出立の朝
夜明け前の冷え込みが澱む投馬の宮の広場は、既に松明の光で満ちていた。
眠気の残る静けさは、どこにもない。
代わりに満ちているのは、張り詰めた緊張と、抑えきれない忙しさ。
木組みの櫓から爆ぜる火の粉が、慌ただしく行き交う兵や侍従たちの影を無数に引き伸ばす。
食糧。
保存のための器。
予備の武具。
そして――耶馬台国へ捧げる貢物。
それらはすべて、先遣隊とともに、夜のうちに発っていた。
昨夜は侍従たちが目まぐるしく動き回り、荷の目録と現物を突き合わせながら、怒号を飛ばしていた。
その頃――
別棟の奥。
アサはそこに居た。
外の喧騒から切り離されたように、そこだけは、底冷えのする静寂に支配されていた。
土間に据えられた大きな水桶から、白い湯気がかすかに立ちのぼる。
「失礼します」
感情の抑揚を削ぎ落とした侍女の囁きが合図だった。
直後、ざばりと容赦のない水流がアサの頭上から浴びせられる。
「――っ……!」
喉の奥で息が凍りついた。
井戸の底から汲み上げられたばかりの刺すような水は、皮膚を裂いて骨の芯へと直接突き刺さる。

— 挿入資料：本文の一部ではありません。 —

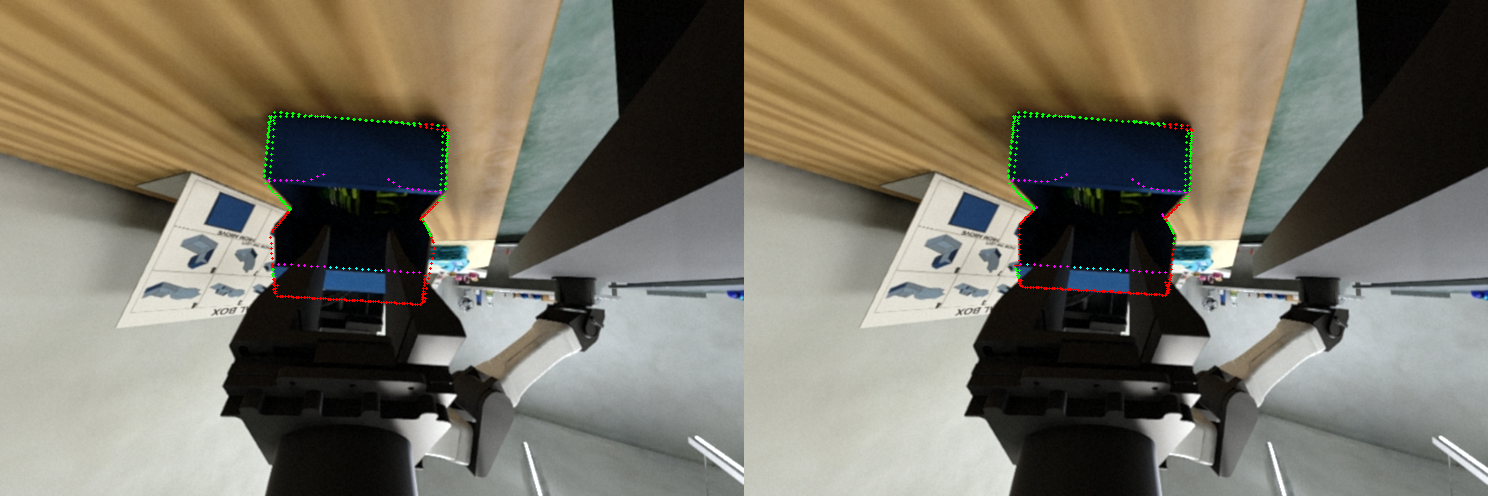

肩から背筋を伝い、鎖骨の窪みへと雪崩れ落ちる冷水が、体温を一瞬で奪い去っていく。
激しい悪寒に思考は白く弾け、噛み締めた奥歯がカタカタと乾いた音を立てた。
だが、間髪を容れず二度、三度と水が降り注ぐ。
ざばり、と容赦なく。
指先が、無意識に強張る。
だが――逃げ場はない。
これは、清め。
穢れを落とし、私情も、迷いも、すべて洗い流すためのもの。
水は、何度もかけられた。
やがて。
滴る雫が落ち着いた頃。
侍女たちが静かに動く。
差し出されるのは――白。
曇りのない、麻の衣。
「こちらを」
短い言葉。
アサは、小さく息を整え――それに腕を通す。
冷えた肌に、乾いた布が触れる。
さらりとした感触。
温もりはない。
だが、不思議と落ち着く。
余計なものを許さない、ただ清く、まっすぐな白。
帯が締められ、体の輪郭が引き締まる。
逃げ場を許さないように。
そのとき――
幕布が上がり、空気がわずかに動く。
現れたのは、浮羽だった。
すでに装備を整え終えている。
表情は引き締まり、視線は鋭く、迷いがない。
完全に、隊を率いる指揮官の顔だ。
浮羽の瞳は、まっすぐにアサを捉えていた。
一歩、近づく。
視線が、頭から足元まで流れる。
そして――止まる。
一瞬の沈黙。
やがて。
「覚悟はいいか」
凛とした声が、間を切り裂く。
短く、だが退路を断つような問いだった。
アサは胸の奥に残るわずかな揺らぎを飲み干し、背筋を伸ばして、その視線を正面から受け止めた。
「――はい」
凛とした声音。
その一言に、すべてを込めるように。
それを聞いた浮羽の口元が、ふっと不敵に歪んだ。
「……いい顔だ」
あの見慣れた、どこか人を食ったような笑みだ。
凍りついていた空気に、ほんの一瞬だけ温度が戻る。
「よし」
短く、満足げに言う。
そして、くるりと背を向けた。
「――では、行こうか」
軽い調子で、肩越しに告げる。
アサは結んだ唇を強く引き締め、その背中を追って朱色の光渦巻く広場へと踏み出した。